But the "Christabel" parodists' manipulation of Coleridge's language also speaks of a more refined critique of Coleridge's handling of gothic conventions. The manipulation of religious language in "Christabel," for example, demonstrates the parodists' attempt to debase the pious Christabel. This is, in turn, part of the larger parodic program of undermining the poem's gothic elements. "Jesu Maria, shield us well," a distinctive epithet of "Christabel" (and one echoed by Scott in theLay of the Last Minstrel), stands as a call for divine protection, and for the return of a natural and Christian order to the world. In the mouth of the narrator, the phrase conveys an exasperated and disbelieving fear of the poem's events: "Hush, beating heart of Christabel! / Jesu, Maria, shield her well!" (55-56) and Geraldine "look'd askance at Christabel—/—Jesu, Maria, shield her well!" (570-71). (Indeed, the invocation to Jesus is used, generally, in "Christabel" as an appeal to divine authority—to the order of a Christian world. In swearing "by the wounds in Jesu's side" (421), Leoline demonstrates the seriousness and conviction of his pledge to punish Geraldine's captors.)

In Deacon's "The Dream" "Jesu Maria" is altered to "Miserere Maria"—a cry of despair by Warren that causes the "spirit of darkness" to draw back momentarily (122). Warren continues with the prayer "For Mary, sweet Mary, hath power to fright, / And palsy the souls of the daemon of night" in an effort to protect himself from "Mrs. Life-in-death" (101). Christabess corrupts the phrase further: Christabess, frightened that the moaning she hears near the old oak tree may be "some rogue," cries "O gemini"—a vulgarisation of Jesu domine (10). This vulgarisation continues in Christabess with Christabess asking Adelaide, upon discovering her by the oak tree, "Lud-a-mercy! who are you?" (11). "Lud" is a crude reduction of Lord, a comic version of the title of legal officials, and the aristocracy.

The parodists' vulgarisation of the religious language of "Christabel" is emblematic of their larger project of perverting (in both the religious and sexual senses of to debase, and to lead astray) the gothic genre and the Christabel-Geraldine relationship. In its simplest form, parody attempts to hobble the rhetorical elements of "Christabel" that contribute to the development of gothic tension, mystery, and suspense. Deacon, for example, parodies Coleridge's use of the rhetorical figure of antimetabole—a chiastic figure in which a phrase is repeated, but, in the second instance, in reverse order.

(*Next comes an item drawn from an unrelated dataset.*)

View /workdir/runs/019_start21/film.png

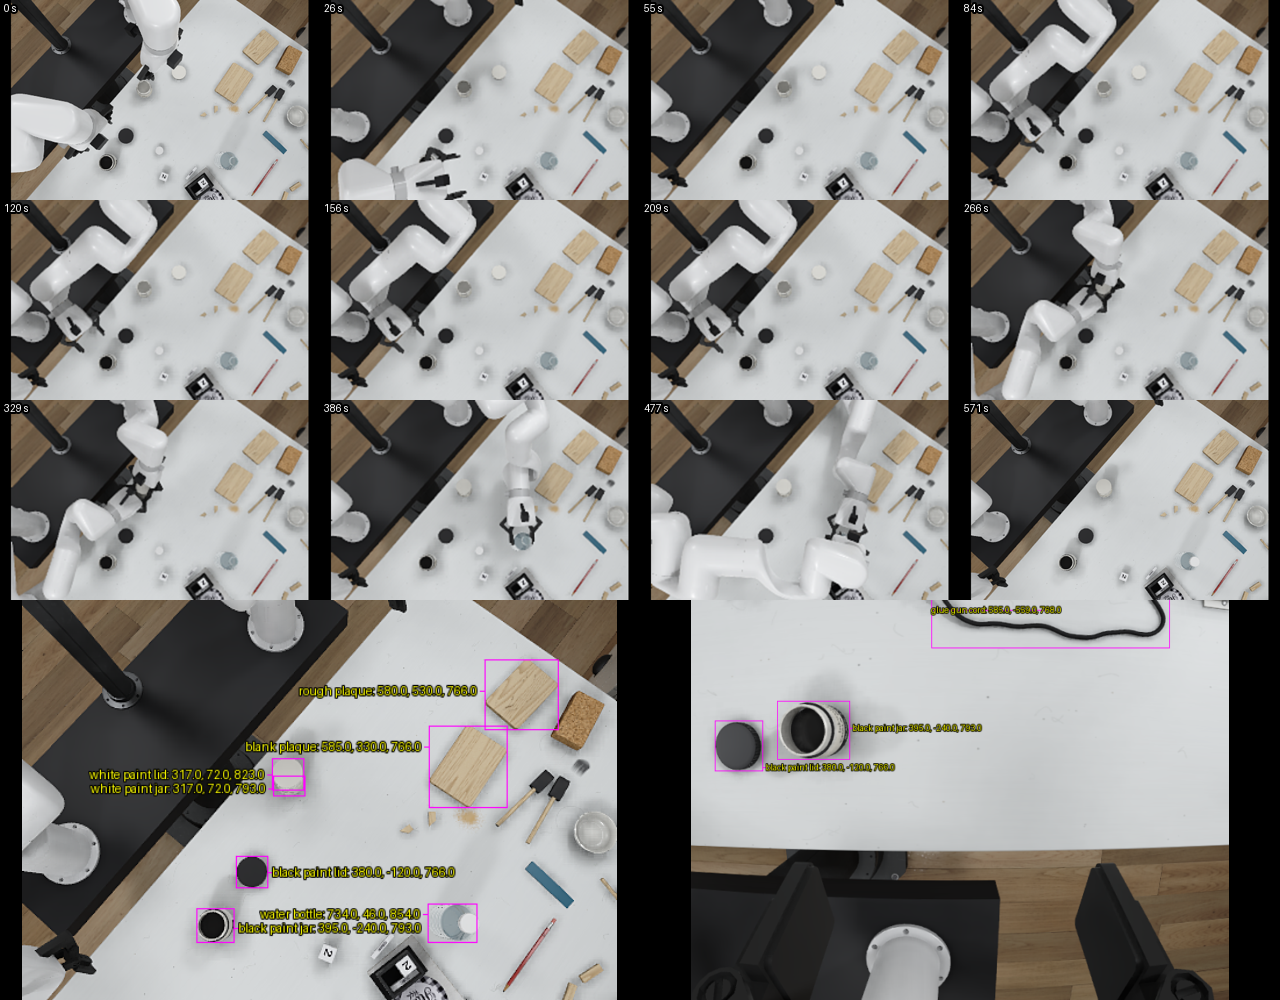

In "Christabel," antimetabole unites content and form, advancing the gothic atmosphere of the poem, as well as developing character. The figure appears several times, one of which occurs in Part II, as Geraldine's spell—"Which is lord of thy utterance, Christabel!" (256)—takes effect:

 …Christabel awoke and spied

The same who lay down by her side—

O rather say, the same whom she

Rais'd up beneath the old oak tree!

Nay, fairer yet! and yet more fair!

358-62

The phrase "Nay, fairer yet! and yet more fair" enacts the spell through repetition as it assumes control of Christabel's thoughts. Another instance is found in Part I, as Christabel and Geraldine enter Christabel's dark bedroom:

The silver lamp burns dead and dim;

But Christabel the lamp will trim.

She trimm'd the lamp, and made it bright.

178-80

Here antimetabole contributes to the gothic atmosphere of "Christabel," underscored by the incantatory rhythm of Coleridge's stressed-based anapestic tetrameter metre. The final example of antimetabole in "Christabel" serves several purposes. In Part II, Coleridge writes of Sir Leoline, following Christabel's request to have Geraldine removed from Langdale Hall:

Within the Baron's heart and brain

If thoughts, like these, had any share,

They only swell'd his rage and pain,

And did but work confusion there.

His heart was cleft with pain and rage.

624-28

And in the closing line of the Conclusion to Part II, Coleridge writes:

And what, if in a world of sin

(O sorrow and shame should this be true!)

Such giddiness of heart and brain

Comes seldom save from rage and pain,

So talks as it's most used to do.

661-65

The double antimetabole of "rage and pain"—dispersed across the two passages—highlights the disintegration of Leoline's psyche, and further underscores his bellicose nature. But the lines also serve a more formal function as they rhetorically connect the Conclusion to Part II with the rest of the poem.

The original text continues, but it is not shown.